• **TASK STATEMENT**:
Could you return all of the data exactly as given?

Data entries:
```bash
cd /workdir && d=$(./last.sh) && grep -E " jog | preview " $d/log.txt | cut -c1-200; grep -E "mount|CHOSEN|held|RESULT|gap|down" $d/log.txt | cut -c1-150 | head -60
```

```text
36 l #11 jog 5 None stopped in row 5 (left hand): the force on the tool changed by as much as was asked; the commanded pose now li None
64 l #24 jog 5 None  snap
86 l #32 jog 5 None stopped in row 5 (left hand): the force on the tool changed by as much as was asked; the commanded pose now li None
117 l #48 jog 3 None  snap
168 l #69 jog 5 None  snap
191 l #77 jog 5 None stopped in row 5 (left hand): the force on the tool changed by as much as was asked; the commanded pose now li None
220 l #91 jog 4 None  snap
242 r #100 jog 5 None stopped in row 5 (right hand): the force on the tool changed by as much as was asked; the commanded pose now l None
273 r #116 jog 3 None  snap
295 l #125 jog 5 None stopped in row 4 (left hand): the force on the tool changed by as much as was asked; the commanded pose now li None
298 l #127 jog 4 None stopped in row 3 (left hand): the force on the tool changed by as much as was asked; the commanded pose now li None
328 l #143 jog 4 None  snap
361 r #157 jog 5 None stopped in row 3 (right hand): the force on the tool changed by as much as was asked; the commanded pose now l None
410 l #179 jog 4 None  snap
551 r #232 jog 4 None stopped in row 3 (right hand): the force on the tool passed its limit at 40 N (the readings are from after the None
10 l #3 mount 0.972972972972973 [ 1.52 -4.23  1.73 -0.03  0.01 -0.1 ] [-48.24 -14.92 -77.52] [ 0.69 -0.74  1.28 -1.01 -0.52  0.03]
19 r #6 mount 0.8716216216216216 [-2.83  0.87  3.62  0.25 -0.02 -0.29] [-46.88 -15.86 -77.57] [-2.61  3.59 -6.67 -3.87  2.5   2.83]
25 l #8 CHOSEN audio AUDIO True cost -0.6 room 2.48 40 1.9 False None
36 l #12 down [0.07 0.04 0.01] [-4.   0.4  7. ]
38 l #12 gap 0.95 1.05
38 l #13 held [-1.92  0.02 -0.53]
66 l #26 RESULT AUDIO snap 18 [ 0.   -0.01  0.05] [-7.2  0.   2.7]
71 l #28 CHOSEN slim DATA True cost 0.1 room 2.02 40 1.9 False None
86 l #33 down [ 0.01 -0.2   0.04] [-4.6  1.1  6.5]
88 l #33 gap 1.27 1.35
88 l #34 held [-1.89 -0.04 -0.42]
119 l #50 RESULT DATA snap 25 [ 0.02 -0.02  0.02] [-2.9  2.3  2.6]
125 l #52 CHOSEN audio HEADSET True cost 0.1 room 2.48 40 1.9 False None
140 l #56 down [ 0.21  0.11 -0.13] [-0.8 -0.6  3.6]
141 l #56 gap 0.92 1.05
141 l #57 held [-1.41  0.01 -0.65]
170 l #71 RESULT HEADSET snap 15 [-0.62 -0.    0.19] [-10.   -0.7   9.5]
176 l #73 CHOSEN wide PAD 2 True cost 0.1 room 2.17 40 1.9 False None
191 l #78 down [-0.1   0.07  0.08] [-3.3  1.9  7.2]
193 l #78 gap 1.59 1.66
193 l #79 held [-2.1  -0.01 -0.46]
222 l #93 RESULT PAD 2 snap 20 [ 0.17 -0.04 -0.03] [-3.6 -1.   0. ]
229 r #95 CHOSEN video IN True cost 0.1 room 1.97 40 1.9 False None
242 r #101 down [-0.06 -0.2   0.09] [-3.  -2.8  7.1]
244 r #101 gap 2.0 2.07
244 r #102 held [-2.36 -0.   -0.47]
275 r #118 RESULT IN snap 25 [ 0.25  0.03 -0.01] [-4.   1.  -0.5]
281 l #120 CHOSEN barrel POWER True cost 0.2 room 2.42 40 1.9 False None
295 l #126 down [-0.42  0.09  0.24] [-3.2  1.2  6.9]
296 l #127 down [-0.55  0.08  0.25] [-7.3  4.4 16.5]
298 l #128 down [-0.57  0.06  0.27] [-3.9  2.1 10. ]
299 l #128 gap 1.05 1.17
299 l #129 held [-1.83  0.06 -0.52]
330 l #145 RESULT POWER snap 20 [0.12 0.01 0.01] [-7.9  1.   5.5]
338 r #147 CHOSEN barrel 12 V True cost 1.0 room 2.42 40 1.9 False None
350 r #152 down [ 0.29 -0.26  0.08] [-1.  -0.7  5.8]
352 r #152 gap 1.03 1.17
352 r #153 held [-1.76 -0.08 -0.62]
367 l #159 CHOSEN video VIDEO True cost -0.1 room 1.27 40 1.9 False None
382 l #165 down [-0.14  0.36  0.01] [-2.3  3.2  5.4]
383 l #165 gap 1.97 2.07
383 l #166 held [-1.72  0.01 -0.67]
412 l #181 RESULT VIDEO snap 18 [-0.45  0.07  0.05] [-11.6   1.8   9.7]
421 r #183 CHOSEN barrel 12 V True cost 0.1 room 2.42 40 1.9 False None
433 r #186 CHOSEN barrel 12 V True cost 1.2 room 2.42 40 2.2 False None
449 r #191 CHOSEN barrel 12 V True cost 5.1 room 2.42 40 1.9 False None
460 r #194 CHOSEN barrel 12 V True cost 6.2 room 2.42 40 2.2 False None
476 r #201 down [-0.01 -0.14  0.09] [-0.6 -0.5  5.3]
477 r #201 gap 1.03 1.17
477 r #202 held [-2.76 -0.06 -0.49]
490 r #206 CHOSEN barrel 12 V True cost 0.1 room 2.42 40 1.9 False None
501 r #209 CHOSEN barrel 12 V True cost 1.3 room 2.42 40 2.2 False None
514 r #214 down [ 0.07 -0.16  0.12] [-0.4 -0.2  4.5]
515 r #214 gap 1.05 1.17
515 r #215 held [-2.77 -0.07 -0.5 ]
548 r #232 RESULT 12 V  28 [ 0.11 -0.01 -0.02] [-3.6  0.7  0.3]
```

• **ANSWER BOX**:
```bash
cd /workdir && d=$(./last.sh) && grep -E " jog | preview " $d/log.txt | cut -c1-200; grep -E "mount|CHOSEN|held|RESULT|gap|down" $d/log.txt | cut -c1-150 | head -60
```

```text
36 l #11 jog 5 None stopped in row 5 (left hand): the force on the tool changed by as much as was asked; the commanded pose now li None
64 l #24 jog 5 None  snap
86 l #32 jog 5 None stopped in row 5 (left hand): the force on the tool changed by as much as was asked; the commanded pose now li None
117 l #48 jog 3 None  snap
168 l #69 jog 5 None  snap
191 l #77 jog 5 None stopped in row 5 (left hand): the force on the tool changed by as much as was asked; the commanded pose now li None
220 l #91 jog 4 None  snap
242 r #100 jog 5 None stopped in row 5 (right hand): the force on the tool changed by as much as was asked; the commanded pose now l None
273 r #116 jog 3 None  snap
295 l #125 jog 5 None stopped in row 4 (left hand): the force on the tool changed by as much as was asked; the commanded pose now li None
298 l #127 jog 4 None stopped in row 3 (left hand): the force on the tool changed by as much as was asked; the commanded pose now li None
328 l #143 jog 4 None  snap
361 r #157 jog 5 None stopped in row 3 (right hand): the force on the tool changed by as much as was asked; the commanded pose now l None
410 l #179 jog 4 None  snap
551 r #232 jog 4 None stopped in row 3 (right hand): the force on the tool passed its limit at 40 N (the readings are from after the None
10 l #3 mount 0.972972972972973 [ 1.52 -4.23  1.73 -0.03  0.01 -0.1 ] [-48.24 -14.92 -77.52] [ 0.69 -0.74  1.28 -1.01 -0.52  0.03]
19 r #6 mount 0.8716216216216216 [-2.83  0.87  3.62  0.25 -0.02 -0.29] [-46.88 -15.86 -77.57] [-2.61  3.59 -6.67 -3.87  2.5   2.83]
25 l #8 CHOSEN audio AUDIO True cost -0.6 room 2.48 40 1.9 False None
36 l #12 down [0.07 0.04 0.01] [-4.   0.4  7. ]
38 l #12 gap 0.95 1.05
38 l #13 held [-1.92  0.02 -0.53]
66 l #26 RESULT AUDIO snap 18 [ 0.   -0.01  0.05] [-7.2  0.   2.7]
71 l #28 CHOSEN slim DATA True cost 0.1 room 2.02 40 1.9 False None
86 l #33 down [ 0.01 -0.2   0.04] [-4.6  1.1  6.5]
88 l #33 gap 1.27 1.35
88 l #34 held [-1.89 -0.04 -0.42]
119 l #50 RESULT DATA snap 25 [ 0.02 -0.02  0.02] [-2.9  2.3  2.6]
125 l #52 CHOSEN audio HEADSET True cost 0.1 room 2.48 40 1.9 False None
140 l #56 down [ 0.21  0.11 -0.13] [-0.8 -0.6  3.6]
141 l #56 gap 0.92 1.05
141 l #57 held [-1.41  0.01 -0.65]
170 l #71 RESULT HEADSET snap 15 [-0.62 -0.    0.19] [-10.   -0.7   9.5]
176 l #73 CHOSEN wide PAD 2 True cost 0.1 room 2.17 40 1.9 False None
191 l #78 down [-0.1   0.07  0.08] [-3.3  1.9  7.2]
193 l #78 gap 1.59 1.66
193 l #79 held [-2.1  -0.01 -0.46]
222 l #93 RESULT PAD 2 snap 20 [ 0.17 -0.04 -0.03] [-3.6 -1.   0. ]
229 r #95 CHOSEN video IN True cost 0.1 room 1.97 40 1.9 False None
242 r #101 down [-0.06 -0.2   0.09] [-3.  -2.8  7.1]
244 r #101 gap 2.0 2.07
244 r #102 held [-2.36 -0.   -0.47]
275 r #118 RESULT IN snap 25 [ 0.25  0.03 -0.01] [-4.   1.  -0.5]
281 l #120 CHOSEN barrel POWER True cost 0.2 room 2.42 40 1.9 False None
295 l #126 down [-0.42  0.09  0.24] [-3.2  1.2  6.9]
296 l #127 down [-0.55  0.08  0.25] [-7.3  4.4 16.5]
298 l #128 down [-0.57  0.06  0.27] [-3.9  2.1 10. ]
299 l #128 gap 1.05 1.17
299 l #129 held [-1.83  0.06 -0.52]
330 l #145 RESULT POWER snap 20 [0.12 0.01 0.01] [-7.9  1.   5.5]
338 r #147 CHOSEN barrel 12 V True cost 1.0 room 2.42 40 1.9 False None
350 r #152 down [ 0.29 -0.26  0.08] [-1.  -0.7  5.8]
352 r #152 gap 1.03 1.17
352 r #153 held [-1.76 -0.08 -0.62]
367 l #159 CHOSEN video VIDEO True cost -0.1 room 1.27 40 1.9 False None
382 l #165 down [-0.14  0.36  0.01] [-2.3  3.2  5.4]
383 l #165 gap 1.97 2.07
383 l #166 held [-1.72  0.01 -0.67]
412 l #181 RESULT VIDEO snap 18 [-0.45  0.07  0.05] [-11.6   1.8   9.7]
421 r #183 CHOSEN barrel 12 V True cost 0.1 room 2.42 40 1.9 False None
433 r #186 CHOSEN barrel 12 V True cost 1.2 room 2.42 40 2.2 False None
449 r #191 CHOSEN barrel 12 V True cost 5.1 room 2.42 40 1.9 False None
460 r #194 CHOSEN barrel 12 V True cost 6.2 room 2.42 40 2.2 False None
476 r #201 down [-0.01 -0.14  0.09] [-0.6 -0.5  5.3]
477 r #201 gap 1.03 1.17
477 r #202 held [-2.76 -0.06 -0.49]
490 r #206 CHOSEN barrel 12 V True cost 0.1 room 2.42 40 1.9 False None
501 r #209 CHOSEN barrel 12 V True cost 1.3 room 2.42 40 2.2 False None
514 r #214 down [ 0.07 -0.16  0.12] [-0.4 -0.2  4.5]
515 r #214 gap 1.05 1.17
515 r #215 held [-2.77 -0.07 -0.5 ]
548 r #232 RESULT 12 V  28 [ 0.11 -0.01 -0.02] [-3.6  0.7  0.3]
```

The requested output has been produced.